No estoy muy de acuerdo con los boicot de los consumidores, pero si yo fuera a boicotear a alguien, sería a quienes convocan a los estadounidenses a boicotear a los franceses. El principal de ellos es Bill OReilly, de Fox News Channel. Dado que no miro su programa, supongo que no puedo boicotearlo. Pero lo haría si pudiera.
OReilly y otros quieren que los estadounidenses dejen de lado los productos franceses porque el presidente de Francia, Jacques Chirac, no acompañó postura de guerra de Bush con Irak. Dice que deberíamos comprar agua mineral Poland Spring en lugar de Evian y que no vayamos de vacaciones a Francia. ¿Cambiará eso la política del gobierno francés? No, dice OReilly. Esto no está intentando influenciar una política. Esto es una venganza.
¿Venganza? ¿Cómo? Más allá de lo que uno pensara de la política asumida por la administración de Bush o la oposición de la administración de Chirac, uno debería inmediatamente ver el problema de esta campaña: quiere penalizar a individuos franceses por lo que hizo su gobierno. Qué absurdo. ¿Como no les gusta Chirac, se toman revancha perjudicando a los franceses que trabajan en el sector privado para satisfacer a los consumidores estadounidenses? Espero que las bombas inteligentes en Irak sean más precisas que eso.
Aún si daña al gobierno francés reduciendo los ingresos por impuestos, es bastante como dispararle al rehén para matar a su hostigador. Por último, esto es de moral dudosa.
OReilly hace una excepción para los hoteles franceses en Estados Unidos. Correctamente destaca que boicotearlos perjudicaría a los estadounidenses que trabajan allí. No todos los aliados de OReilly están de acuerdo con él. Stephen Moore, presidente del Club for Growth, subió la apuesta en el programa de OReilly convocando a un boicot también a esos hoteles. Demostrando que justo cuando uno pensaba que las cosas no podían ser más absurdas, lo son.
OReilly no ha pensado lo suficiente este caso. Cuando John Magnus, un experto en comercio, fue invitado al programa para debatir la cuestión, destacó que el vasto volumen de lo que Francia nos envía a nosotros no es identificablemente francés para cuando llega a los consumidores y sería muy difícil lograr un boicot. Esto incluye químicos y partes de motores. Para distraer a los televidentes de ese complicado punto, OReilly subrayó que los franceses obtienen ganancias de 9 billones de dólares al año con Estados Unidos.
Necesita un curso de economía. En un intercambio libre las dos partes ganan más en valor que lo que dan. Si eso no fuera cierto, la transacción no ocurriría. Los franceses pueden obtener ganancias por 9 billones de dólares de los estadounidenses sólo ofreciendo cosas que nosotros queremos comprar cosas que preferimos por encima de todo lo demás que podríamos haber comprado.

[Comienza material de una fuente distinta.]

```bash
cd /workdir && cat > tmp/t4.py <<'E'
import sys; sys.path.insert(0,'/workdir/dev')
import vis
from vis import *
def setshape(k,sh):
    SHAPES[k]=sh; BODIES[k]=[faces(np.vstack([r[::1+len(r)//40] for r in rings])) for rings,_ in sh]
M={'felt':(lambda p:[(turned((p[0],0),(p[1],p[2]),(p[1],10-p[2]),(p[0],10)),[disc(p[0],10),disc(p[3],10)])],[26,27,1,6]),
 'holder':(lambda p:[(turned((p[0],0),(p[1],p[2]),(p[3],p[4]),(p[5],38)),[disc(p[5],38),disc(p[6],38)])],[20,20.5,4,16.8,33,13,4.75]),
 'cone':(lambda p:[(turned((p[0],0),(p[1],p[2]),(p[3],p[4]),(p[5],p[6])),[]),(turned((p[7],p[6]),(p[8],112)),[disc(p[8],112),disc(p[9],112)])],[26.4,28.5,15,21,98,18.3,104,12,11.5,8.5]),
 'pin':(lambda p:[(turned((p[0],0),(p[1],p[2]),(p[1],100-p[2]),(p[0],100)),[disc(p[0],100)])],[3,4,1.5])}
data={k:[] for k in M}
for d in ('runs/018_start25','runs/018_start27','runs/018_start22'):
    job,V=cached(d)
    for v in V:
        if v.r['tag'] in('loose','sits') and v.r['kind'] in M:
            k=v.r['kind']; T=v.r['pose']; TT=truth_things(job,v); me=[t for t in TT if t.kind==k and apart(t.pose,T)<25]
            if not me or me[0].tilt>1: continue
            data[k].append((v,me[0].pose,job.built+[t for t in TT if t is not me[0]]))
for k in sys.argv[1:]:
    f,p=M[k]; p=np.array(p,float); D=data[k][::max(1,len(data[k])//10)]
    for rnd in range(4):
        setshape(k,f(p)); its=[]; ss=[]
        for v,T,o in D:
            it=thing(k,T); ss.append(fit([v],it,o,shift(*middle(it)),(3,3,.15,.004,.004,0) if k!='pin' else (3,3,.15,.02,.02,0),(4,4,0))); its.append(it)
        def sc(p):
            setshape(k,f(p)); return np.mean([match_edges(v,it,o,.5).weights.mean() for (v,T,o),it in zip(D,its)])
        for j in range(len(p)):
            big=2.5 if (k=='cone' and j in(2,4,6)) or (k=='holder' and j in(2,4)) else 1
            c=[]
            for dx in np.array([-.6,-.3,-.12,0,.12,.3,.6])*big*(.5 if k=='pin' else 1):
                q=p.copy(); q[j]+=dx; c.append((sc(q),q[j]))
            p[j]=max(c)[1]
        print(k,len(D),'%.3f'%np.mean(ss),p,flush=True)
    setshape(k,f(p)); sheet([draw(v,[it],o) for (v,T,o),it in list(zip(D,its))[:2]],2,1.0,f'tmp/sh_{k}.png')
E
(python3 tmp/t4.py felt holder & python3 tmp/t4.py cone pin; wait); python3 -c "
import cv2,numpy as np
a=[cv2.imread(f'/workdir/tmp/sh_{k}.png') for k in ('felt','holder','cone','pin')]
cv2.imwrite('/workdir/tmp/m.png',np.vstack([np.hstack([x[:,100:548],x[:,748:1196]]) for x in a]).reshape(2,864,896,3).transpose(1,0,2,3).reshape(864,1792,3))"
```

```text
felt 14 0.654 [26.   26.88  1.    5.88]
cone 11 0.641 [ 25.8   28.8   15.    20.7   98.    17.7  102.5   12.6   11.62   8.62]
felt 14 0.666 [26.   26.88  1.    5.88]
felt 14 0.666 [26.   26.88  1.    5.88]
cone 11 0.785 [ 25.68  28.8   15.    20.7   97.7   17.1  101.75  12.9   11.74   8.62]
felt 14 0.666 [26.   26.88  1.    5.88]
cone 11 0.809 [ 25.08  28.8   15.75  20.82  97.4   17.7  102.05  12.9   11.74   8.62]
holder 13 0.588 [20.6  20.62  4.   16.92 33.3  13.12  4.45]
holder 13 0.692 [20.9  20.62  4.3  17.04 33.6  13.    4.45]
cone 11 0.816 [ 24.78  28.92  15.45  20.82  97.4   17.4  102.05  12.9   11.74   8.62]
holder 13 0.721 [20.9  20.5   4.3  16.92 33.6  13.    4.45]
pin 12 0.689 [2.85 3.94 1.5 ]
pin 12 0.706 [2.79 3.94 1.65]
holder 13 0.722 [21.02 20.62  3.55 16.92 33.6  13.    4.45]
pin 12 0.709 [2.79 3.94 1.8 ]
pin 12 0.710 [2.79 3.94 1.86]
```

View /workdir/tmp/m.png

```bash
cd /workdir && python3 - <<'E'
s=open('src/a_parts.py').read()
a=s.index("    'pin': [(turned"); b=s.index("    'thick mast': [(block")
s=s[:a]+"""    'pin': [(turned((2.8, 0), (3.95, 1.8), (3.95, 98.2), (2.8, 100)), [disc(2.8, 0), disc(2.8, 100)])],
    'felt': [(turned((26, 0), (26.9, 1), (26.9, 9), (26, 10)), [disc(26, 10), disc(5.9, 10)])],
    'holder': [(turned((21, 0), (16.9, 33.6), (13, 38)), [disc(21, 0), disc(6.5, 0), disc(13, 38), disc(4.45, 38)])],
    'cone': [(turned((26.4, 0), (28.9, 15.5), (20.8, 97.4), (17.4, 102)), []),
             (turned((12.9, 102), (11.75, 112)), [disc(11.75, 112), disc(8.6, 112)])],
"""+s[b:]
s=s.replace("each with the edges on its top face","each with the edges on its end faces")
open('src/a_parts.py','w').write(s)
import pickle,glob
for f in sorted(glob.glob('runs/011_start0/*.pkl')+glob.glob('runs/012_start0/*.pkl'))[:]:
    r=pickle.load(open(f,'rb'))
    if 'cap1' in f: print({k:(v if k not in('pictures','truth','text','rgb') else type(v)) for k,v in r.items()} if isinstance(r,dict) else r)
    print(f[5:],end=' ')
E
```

Si alguien compra agua Evian en lugar de Poland Spring, demuestra una preferencia por ella. En otras palabras, los estadounidenses no nos sacrificamos para que los franceses obtengan ganancias. Los consumidores estadounidenses y los productores franceses se benefician todos con sus intercambios. Para perjudicarlos nos tenemos que perjudicar nosotros.
El comercio hace más que beneficiar a las partes. Promueve la cooperación social pacífica y la división del trabajo que nos hace más prósperos. Lo mejor del libro comercio (por oposición al comercio manejado por el estado) es que permite a las personas tratar directamente, fuera de la esfera de los gobiernos. Despolitiza las relaciones humanas. Esto es bueno porque los gobiernos son divisivos y destructivos de la cooperación social. Todo lo que hacen (comenzando con los impuestos) involucra el uso de la fuerza contra la gente pacífica y productiva. Los gobiernos no pueden darle nada a nadie sin antes sacárselo a otro. De innumerables formas los gobiernos ahogan a las empresas y al comercio, y generan envidia y resentimiento. El comercio es una suma positiva: todas las partes se benefician. El gobierno es en el mejor de los casos una suma cero: las ganancias de un hombre son las pérdidas de otros.
Considerando las bendiciones del libre comercio internacional, la idea de destruirlo por política es espantosa. Es ridículo boicotear los bienes de alguien porque su gobierno se mantuvo fuera de una guerra. OReilly podría responder que los franceses mismos se opusieron a la guerra. Pero eso no hace que la campaña de boicot no sea absurda. Un número significativo de estadounidenses y otros en todo el mundo se oponen a la guerra. ¿Deberíamos también boicotearlos? Una vez que uno toma ese camino, no hay punto final.